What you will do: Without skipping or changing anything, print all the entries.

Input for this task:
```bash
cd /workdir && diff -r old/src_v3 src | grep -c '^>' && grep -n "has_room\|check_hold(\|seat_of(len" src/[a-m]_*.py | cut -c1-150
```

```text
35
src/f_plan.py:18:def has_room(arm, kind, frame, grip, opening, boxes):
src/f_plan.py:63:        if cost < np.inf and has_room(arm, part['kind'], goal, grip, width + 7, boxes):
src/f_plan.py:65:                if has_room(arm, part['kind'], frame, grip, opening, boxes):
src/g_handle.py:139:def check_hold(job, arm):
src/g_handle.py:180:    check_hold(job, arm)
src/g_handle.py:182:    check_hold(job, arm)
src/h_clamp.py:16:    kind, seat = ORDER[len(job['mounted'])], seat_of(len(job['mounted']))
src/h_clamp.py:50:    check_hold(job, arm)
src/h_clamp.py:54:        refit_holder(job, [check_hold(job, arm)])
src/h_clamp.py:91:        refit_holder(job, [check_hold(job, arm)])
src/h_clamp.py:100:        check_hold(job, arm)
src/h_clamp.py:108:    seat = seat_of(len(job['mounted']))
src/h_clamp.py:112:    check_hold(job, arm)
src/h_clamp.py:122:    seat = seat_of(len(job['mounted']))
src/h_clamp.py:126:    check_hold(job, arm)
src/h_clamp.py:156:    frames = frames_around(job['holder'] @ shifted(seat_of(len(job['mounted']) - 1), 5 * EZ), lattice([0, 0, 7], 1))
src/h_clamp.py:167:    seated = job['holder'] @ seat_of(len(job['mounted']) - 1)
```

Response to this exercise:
```bash
cd /workdir && diff -r old/src_v3 src | grep -c '^>' && grep -n "has_room\|check_hold(\|seat_of(len" src/[a-m]_*.py | cut -c1-150
```

```text
35
src/f_plan.py:18:def has_room(arm, kind, frame, grip, opening, boxes):
src/f_plan.py:63:        if cost < np.inf and has_room(arm, part['kind'], goal, grip, width + 7, boxes):
src/f_plan.py:65:                if has_room(arm, part['kind'], frame, grip, opening, boxes):
src/g_handle.py:139:def check_hold(job, arm):
src/g_handle.py:180:    check_hold(job, arm)
src/g_handle.py:182:    check_hold(job, arm)
src/h_clamp.py:16:    kind, seat = ORDER[len(job['mounted'])], seat_of(len(job['mounted']))
src/h_clamp.py:50:    check_hold(job, arm)
src/h_clamp.py:54:        refit_holder(job, [check_hold(job, arm)])
src/h_clamp.py:91:        refit_holder(job, [check_hold(job, arm)])
src/h_clamp.py:100:        check_hold(job, arm)
src/h_clamp.py:108:    seat = seat_of(len(job['mounted']))
src/h_clamp.py:112:    check_hold(job, arm)
src/h_clamp.py:122:    seat = seat_of(len(job['mounted']))
src/h_clamp.py:126:    check_hold(job, arm)
src/h_clamp.py:156:    frames = frames_around(job['holder'] @ shifted(seat_of(len(job['mounted']) - 1), 5 * EZ), lattice([0, 0, 7], 1))
src/h_clamp.py:167:    seated = job['holder'] @ seat_of(len(job['mounted']) - 1)
```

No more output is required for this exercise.